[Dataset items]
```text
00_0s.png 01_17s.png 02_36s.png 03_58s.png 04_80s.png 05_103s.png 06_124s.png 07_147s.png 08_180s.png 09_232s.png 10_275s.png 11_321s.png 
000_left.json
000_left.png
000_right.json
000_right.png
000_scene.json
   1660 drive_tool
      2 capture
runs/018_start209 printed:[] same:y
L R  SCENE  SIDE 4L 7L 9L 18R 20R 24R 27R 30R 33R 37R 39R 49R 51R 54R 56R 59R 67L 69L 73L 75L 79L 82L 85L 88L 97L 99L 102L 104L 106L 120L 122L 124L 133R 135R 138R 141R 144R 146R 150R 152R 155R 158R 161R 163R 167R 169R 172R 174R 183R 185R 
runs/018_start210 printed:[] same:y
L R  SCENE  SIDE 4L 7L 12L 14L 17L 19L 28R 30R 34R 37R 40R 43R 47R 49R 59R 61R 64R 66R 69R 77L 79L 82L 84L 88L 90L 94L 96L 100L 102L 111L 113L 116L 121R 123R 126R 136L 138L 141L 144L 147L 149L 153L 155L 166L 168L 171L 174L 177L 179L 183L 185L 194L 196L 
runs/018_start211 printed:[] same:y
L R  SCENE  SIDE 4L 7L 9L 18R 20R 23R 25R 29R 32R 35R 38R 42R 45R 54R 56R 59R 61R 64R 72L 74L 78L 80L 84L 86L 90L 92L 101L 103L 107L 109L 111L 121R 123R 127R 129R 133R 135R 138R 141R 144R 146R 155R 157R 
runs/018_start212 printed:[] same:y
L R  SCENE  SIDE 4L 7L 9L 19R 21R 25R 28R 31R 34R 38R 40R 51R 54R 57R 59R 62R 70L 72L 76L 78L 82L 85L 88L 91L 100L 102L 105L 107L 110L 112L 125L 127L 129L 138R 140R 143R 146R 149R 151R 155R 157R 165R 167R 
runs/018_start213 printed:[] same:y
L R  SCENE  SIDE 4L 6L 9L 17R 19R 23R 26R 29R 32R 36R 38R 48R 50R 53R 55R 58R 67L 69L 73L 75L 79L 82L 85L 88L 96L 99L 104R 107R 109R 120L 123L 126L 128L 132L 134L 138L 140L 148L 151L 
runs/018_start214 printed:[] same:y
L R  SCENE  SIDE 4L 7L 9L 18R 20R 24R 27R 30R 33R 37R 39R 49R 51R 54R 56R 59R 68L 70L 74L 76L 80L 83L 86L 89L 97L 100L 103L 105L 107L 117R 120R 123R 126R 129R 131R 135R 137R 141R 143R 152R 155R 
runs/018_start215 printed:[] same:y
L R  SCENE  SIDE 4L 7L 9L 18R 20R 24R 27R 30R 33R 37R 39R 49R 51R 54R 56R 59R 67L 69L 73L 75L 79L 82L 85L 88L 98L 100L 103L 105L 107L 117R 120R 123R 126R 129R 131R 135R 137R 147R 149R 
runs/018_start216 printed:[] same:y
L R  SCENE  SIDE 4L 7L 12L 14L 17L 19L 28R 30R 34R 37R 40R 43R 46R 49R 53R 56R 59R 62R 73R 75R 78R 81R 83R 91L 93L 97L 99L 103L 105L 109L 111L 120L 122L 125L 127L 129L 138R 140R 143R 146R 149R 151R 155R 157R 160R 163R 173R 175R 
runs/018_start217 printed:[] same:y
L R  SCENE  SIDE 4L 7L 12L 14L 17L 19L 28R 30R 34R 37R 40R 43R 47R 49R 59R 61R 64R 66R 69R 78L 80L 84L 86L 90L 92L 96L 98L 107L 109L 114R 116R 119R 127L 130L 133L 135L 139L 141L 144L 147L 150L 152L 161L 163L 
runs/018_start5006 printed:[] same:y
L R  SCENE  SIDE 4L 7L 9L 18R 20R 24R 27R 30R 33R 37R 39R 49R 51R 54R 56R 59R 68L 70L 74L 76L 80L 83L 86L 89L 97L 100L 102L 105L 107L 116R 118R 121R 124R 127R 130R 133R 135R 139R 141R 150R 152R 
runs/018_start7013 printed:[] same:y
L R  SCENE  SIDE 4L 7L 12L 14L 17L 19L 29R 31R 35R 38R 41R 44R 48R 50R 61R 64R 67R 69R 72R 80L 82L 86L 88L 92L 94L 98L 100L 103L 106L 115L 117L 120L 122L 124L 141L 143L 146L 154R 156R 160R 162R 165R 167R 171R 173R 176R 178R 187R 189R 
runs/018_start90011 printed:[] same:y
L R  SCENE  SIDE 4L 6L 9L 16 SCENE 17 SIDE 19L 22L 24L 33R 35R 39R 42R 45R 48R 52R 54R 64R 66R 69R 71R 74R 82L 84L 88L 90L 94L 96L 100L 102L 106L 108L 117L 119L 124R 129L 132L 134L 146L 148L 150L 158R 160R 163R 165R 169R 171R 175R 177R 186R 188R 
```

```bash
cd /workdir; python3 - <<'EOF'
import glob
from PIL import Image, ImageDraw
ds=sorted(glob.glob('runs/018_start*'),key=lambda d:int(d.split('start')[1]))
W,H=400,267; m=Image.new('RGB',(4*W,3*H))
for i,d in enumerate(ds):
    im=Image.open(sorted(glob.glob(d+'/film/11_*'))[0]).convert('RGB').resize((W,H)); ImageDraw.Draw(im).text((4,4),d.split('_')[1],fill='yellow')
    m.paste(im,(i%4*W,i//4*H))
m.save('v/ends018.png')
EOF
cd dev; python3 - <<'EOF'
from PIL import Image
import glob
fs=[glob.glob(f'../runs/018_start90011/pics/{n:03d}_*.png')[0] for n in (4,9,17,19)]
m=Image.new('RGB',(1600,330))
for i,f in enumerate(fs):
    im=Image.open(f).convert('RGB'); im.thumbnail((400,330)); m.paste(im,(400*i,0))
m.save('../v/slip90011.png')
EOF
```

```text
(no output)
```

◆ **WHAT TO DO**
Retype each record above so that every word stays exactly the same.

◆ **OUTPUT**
```text
00_0s.png 01_17s.png 02_36s.png 03_58s.png 04_80s.png 05_103s.png 06_124s.png 07_147s.png 08_180s.png 09_232s.png 10_275s.png 11_321s.png 
000_left.json
000_left.png
000_right.json
000_right.png
000_scene.json
   1660 drive_tool
      2 capture
runs/018_start209 printed:[] same:y
L R  SCENE  SIDE 4L 7L 9L 18R 20R 24R 27R 30R 33R 37R 39R 49R 51R 54R 56R 59R 67L 69L 73L 75L 79L 82L 85L 88L 97L 99L 102L 104L 106L 120L 122L 124L 133R 135R 138R 141R 144R 146R 150R 152R 155R 158R 161R 163R 167R 169R 172R 174R 183R 185R 
runs/018_start210 printed:[] same:y
L R  SCENE  SIDE 4L 7L 12L 14L 17L 19L 28R 30R 34R 37R 40R 43R 47R 49R 59R 61R 64R 66R 69R 77L 79L 82L 84L 88L 90L 94L 96L 100L 102L 111L 113L 116L 121R 123R 126R 136L 138L 141L 144L 147L 149L 153L 155L 166L 168L 171L 174L 177L 179L 183L 185L 194L 196L 
runs/018_start211 printed:[] same:y
L R  SCENE  SIDE 4L 7L 9L 18R 20R 23R 25R 29R 32R 35R 38R 42R 45R 54R 56R 59R 61R 64R 72L 74L 78L 80L 84L 86L 90L 92L 101L 103L 107L 109L 111L 121R 123R 127R 129R 133R 135R 138R 141R 144R 146R 155R 157R 
runs/018_start212 printed:[] same:y
L R  SCENE  SIDE 4L 7L 9L 19R 21R 25R 28R 31R 34R 38R 40R 51R 54R 57R 59R 62R 70L 72L 76L 78L 82L 85L 88L 91L 100L 102L 105L 107L 110L 112L 125L 127L 129L 138R 140R 143R 146R 149R 151R 155R 157R 165R 167R 
runs/018_start213 printed:[] same:y
L R  SCENE  SIDE 4L 6L 9L 17R 19R 23R 26R 29R 32R 36R 38R 48R 50R 53R 55R 58R 67L 69L 73L 75L 79L 82L 85L 88L 96L 99L 104R 107R 109R 120L 123L 126L 128L 132L 134L 138L 140L 148L 151L 
runs/018_start214 printed:[] same:y
L R  SCENE  SIDE 4L 7L 9L 18R 20R 24R 27R 30R 33R 37R 39R 49R 51R 54R 56R 59R 68L 70L 74L 76L 80L 83L 86L 89L 97L 100L 103L 105L 107L 117R 120R 123R 126R 129R 131R 135R 137R 141R 143R 152R 155R 
runs/018_start215 printed:[] same:y
L R  SCENE  SIDE 4L 7L 9L 18R 20R 24R 27R 30R 33R 37R 39R 49R 51R 54R 56R 59R 67L 69L 73L 75L 79L 82L 85L 88L 98L 100L 103L 105L 107L 117R 120R 123R 126R 129R 131R 135R 137R 147R 149R 
runs/018_start216 printed:[] same:y
L R  SCENE  SIDE 4L 7L 12L 14L 17L 19L 28R 30R 34R 37R 40R 43R 46R 49R 53R 56R 59R 62R 73R 75R 78R 81R 83R 91L 93L 97L 99L 103L 105L 109L 111L 120L 122L 125L 127L 129L 138R 140R 143R 146R 149R 151R 155R 157R 160R 163R 173R 175R 
runs/018_start217 printed:[] same:y
L R  SCENE  SIDE 4L 7L 12L 14L 17L 19L 28R 30R 34R 37R 40R 43R 47R 49R 59R 61R 64R 66R 69R 78L 80L 84L 86L 90L 92L 96L 98L 107L 109L 114R 116R 119R 127L 130L 133L 135L 139L 141L 144L 147L 150L 152L 161L 163L 
runs/018_start5006 printed:[] same:y
L R  SCENE  SIDE 4L 7L 9L 18R 20R 24R 27R 30R 33R 37R 39R 49R 51R 54R 56R 59R 68L 70L 74L 76L 80L 83L 86L 89L 97L 100L 102L 105L 107L 116R 118R 121R 124R 127R 130R 133R 135R 139R 141R 150R 152R 
runs/018_start7013 printed:[] same:y
L R  SCENE  SIDE 4L 7L 12L 14L 17L 19L 29R 31R 35R 38R 41R 44R 48R 50R 61R 64R 67R 69R 72R 80L 82L 86L 88L 92L 94L 98L 100L 103L 106L 115L 117L 120L 122L 124L 141L 143L 146L 154R 156R 160R 162R 165R 167R 171R 173R 176R 178R 187R 189R 
runs/018_start90011 printed:[] same:y
L R  SCENE  SIDE 4L 6L 9L 16 SCENE 17 SIDE 19L 22L 24L 33R 35R 39R 42R 45R 48R 52R 54R 64R 66R 69R 71R 74R 82L 84L 88L 90L 94L 96L 100L 102L 106L 108L 117L 119L 124R 129L 132L 134L 146L 148L 150L 158R 160R 163R 165R 169R 171R 175R 177R 186R 188R 
```

```bash
cd /workdir; python3 - <<'EOF'
import glob
from PIL import Image, ImageDraw
ds=sorted(glob.glob('runs/018_start*'),key=lambda d:int(d.split('start')[1]))
W,H=400,267; m=Image.new('RGB',(4*W,3*H))
for i,d in enumerate(ds):
    im=Image.open(sorted(glob.glob(d+'/film/11_*'))[0]).convert('RGB').resize((W,H)); ImageDraw.Draw(im).text((4,4),d.split('_')[1],fill='yellow')
    m.paste(im,(i%4*W,i//4*H))
m.save('v/ends018.png')
EOF
cd dev; python3 - <<'EOF'
from PIL import Image
import glob
fs=[glob.glob(f'../runs/018_start90011/pics/{n:03d}_*.png')[0] for n in (4,9,17,19)]
m=Image.new('RGB',(1600,330))
for i,f in enumerate(fs):
    im=Image.open(f).convert('RGB'); im.thumbnail((400,330)); m.paste(im,(400*i,0))
m.save('../v/slip90011.png')
EOF
```

```text
(no output)
```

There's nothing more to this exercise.